A disturbance branches out with time (space on the horizontal axis, time on the vertical axis), but at long times develops a repeating field pattern.

Think of the root of the tree as the initial disturbance, and the ground as an initial time point. As time progresses (moving up the tree,) the disturbance splits and branches as it encounters boundaries, just like a beam hitting an optical boundary branches into a reflected ray and a transmitted ray, resulting in a complex network of branches near the canopy top. The boundaries can be either in space or time, as the conditions of the host material change. “You get a mess of cascade of disturbances as time goes on,” Milton says. “Keeping track of everything is a real headache.”

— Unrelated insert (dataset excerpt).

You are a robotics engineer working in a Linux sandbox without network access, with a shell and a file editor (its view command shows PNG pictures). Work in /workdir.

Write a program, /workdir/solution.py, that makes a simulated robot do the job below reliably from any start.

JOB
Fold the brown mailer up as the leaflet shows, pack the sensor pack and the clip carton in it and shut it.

The tree isn’t a perfect analogy, however. For special carefully positioned boundaries in space-time, the result is not a messy cascade, but rather a field pattern. “When you look at the field pattern after a sufficiently large period of time, you see that it’s basically periodic,” says Mattei. In other words, the pattern repeats, like a plaid, after some time.

Milton says that the tree analogy is useful, moreover, when considering the possibility of multiple disturbances in the same system. “The idea of a field pattern is a little like a wave in one tree but a separate wave in a different tree,” he says. “You can imagine in one tree there’s a wind blowing from one direction that ripples the trees one way. But the other tree, with its own separate sets of leaves, as if the wind is coming from a different direction.” Overlapping field patterns don’t interact with each other, he says – at least not at this stage of theory development.

Milton said the idea of field patterns came to him while he was pondering a class of materials called hyperbolic metamaterials. In such a material, layers are arranged so that the material’s electrical properties are an opposite sign in one direction than they are in the other direction. Because of the way light waves move through hyperbolic metamaterials, they can be used as superlenses to view objects too small to be seen with other microscopy methods. Light can propagate through a superlens along characteristic lines such that two objects, placed too close together to discern with a microscope, can be viewed as separate.

“I was in a hotel in London drawing the lines where the disturbances would propagate and thinking, what if they went diagonally across an inclusion [boundary]?” Milton says. “What about if those connected to other inclusions?” Mattei has been developing and testing field pattern theory, constructing computer simulations to further observe how theoretical systems and patterns behave. She has also been discovering and exploring completely new field patterns.

The applications of field pattern theory are still emerging, but one field they may apply to is quantum mechanics. In quantum mechanics, the probable locations of objects such as electrons are represented as clouds in which the object is likely to be found, and the shape of those clouds can be described using wave-like equations. But when an observer measures the position of an object, the wave-like behavior collapses into a single point of location, like a particle. Thus, objects behave as both particles and as waves.

Field patterns may bridge the wave-particle duality. The disturbances are represented as points and discrete lines, Milton says, like a particle. “But it’s diffusing according to something that looks like a wave,” he says.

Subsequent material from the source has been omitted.